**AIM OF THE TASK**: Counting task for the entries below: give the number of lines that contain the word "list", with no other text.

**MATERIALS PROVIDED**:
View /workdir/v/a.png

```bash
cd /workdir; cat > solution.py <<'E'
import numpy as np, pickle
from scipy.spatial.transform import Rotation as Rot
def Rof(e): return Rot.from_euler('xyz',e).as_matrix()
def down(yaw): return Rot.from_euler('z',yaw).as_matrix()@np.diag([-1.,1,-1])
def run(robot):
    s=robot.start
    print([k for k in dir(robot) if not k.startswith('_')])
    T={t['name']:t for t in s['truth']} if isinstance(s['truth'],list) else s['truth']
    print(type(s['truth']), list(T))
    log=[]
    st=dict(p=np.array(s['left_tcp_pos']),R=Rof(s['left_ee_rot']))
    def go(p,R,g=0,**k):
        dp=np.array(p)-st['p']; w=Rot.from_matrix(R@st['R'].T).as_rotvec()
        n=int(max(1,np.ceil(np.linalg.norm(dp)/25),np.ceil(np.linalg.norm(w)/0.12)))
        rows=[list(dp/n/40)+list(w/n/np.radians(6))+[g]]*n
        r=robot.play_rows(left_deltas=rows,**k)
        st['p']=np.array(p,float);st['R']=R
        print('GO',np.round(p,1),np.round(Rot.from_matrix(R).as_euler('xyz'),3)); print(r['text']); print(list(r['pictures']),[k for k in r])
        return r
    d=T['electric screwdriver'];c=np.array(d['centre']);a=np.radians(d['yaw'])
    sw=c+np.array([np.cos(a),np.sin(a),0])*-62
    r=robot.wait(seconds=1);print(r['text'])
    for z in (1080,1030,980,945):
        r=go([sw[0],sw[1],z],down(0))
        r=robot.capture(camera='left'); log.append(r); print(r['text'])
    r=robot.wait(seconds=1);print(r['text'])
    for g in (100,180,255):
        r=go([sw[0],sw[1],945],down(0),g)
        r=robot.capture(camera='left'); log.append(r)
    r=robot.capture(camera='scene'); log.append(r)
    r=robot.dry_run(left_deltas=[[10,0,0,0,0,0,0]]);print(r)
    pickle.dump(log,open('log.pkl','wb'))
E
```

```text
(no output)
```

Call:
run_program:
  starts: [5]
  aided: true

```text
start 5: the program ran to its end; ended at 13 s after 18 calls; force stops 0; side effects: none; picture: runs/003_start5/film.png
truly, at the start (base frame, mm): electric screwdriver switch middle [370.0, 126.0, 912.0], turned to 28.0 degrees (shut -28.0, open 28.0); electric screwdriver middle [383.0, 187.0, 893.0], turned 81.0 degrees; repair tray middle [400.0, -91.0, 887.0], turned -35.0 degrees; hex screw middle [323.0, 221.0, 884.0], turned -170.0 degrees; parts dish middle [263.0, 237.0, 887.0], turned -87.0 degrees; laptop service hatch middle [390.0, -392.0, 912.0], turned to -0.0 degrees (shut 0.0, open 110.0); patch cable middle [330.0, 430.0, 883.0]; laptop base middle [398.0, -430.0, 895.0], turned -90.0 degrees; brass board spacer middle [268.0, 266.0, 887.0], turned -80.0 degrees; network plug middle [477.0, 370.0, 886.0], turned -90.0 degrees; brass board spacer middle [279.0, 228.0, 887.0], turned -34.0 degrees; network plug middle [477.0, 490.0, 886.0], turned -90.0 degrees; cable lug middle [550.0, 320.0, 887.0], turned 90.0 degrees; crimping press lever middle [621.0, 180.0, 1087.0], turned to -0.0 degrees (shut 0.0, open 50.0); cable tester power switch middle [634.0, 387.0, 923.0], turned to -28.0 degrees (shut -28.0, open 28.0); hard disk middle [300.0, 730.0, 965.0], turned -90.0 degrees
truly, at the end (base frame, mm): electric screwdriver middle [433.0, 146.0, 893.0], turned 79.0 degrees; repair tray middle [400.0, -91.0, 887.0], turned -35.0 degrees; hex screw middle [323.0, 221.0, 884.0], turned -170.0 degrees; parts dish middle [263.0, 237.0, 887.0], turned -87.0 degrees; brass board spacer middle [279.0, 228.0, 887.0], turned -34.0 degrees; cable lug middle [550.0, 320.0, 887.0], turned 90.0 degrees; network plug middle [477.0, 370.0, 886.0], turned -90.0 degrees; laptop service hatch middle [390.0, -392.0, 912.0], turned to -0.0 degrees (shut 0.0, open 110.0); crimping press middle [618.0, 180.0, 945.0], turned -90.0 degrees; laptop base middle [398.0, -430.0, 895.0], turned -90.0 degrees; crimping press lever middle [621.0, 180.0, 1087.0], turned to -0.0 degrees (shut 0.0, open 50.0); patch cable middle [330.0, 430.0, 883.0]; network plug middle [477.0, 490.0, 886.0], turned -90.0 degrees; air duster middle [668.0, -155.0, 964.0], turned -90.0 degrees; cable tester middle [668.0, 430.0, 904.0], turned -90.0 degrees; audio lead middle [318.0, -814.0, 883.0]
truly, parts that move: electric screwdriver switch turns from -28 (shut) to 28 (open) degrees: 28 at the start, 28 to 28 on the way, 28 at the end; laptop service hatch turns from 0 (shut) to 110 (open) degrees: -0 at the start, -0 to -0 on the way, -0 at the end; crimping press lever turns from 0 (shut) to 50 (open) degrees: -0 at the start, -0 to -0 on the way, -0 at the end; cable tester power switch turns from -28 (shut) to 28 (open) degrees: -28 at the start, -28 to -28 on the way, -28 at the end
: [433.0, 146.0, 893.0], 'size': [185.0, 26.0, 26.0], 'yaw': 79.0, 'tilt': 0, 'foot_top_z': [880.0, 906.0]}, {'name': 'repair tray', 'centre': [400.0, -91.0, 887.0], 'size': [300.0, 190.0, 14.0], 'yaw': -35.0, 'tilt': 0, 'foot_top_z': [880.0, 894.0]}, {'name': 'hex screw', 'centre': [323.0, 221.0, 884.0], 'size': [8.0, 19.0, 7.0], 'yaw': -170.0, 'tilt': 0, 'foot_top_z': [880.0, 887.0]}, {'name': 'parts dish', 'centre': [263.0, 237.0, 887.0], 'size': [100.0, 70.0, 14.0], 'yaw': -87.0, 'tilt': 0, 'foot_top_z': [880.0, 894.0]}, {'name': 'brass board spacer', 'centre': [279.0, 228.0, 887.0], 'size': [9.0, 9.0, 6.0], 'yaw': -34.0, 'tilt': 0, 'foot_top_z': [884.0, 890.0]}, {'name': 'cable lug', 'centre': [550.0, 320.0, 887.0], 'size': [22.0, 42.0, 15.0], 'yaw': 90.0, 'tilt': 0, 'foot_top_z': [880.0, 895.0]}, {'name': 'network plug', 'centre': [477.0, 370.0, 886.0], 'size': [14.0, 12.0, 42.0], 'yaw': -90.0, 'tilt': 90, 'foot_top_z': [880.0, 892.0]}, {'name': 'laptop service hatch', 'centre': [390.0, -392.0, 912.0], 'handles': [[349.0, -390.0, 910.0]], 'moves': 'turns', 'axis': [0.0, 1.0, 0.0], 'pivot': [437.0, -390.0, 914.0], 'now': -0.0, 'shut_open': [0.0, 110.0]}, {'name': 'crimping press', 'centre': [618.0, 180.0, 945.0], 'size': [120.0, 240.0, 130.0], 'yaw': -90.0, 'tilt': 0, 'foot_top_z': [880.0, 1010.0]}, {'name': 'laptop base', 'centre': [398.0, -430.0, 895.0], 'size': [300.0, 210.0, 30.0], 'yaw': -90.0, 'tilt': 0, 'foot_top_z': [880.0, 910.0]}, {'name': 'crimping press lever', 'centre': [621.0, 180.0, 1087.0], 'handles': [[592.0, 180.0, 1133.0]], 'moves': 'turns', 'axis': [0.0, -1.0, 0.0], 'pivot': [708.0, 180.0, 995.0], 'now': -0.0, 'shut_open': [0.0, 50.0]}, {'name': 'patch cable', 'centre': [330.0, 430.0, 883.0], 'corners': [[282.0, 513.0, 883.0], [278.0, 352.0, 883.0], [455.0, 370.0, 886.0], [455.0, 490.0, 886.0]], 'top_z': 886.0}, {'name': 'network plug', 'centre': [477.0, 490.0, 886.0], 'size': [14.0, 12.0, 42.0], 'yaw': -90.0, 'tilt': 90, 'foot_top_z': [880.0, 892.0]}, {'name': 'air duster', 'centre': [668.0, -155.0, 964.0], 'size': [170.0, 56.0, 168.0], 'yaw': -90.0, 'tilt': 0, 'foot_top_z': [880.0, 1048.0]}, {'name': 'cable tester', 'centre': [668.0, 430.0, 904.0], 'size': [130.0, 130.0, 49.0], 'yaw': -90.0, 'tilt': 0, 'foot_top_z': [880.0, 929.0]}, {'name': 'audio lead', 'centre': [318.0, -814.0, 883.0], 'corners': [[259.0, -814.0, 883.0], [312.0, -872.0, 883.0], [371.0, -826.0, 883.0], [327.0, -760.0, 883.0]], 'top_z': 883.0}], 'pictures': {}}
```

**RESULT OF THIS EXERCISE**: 4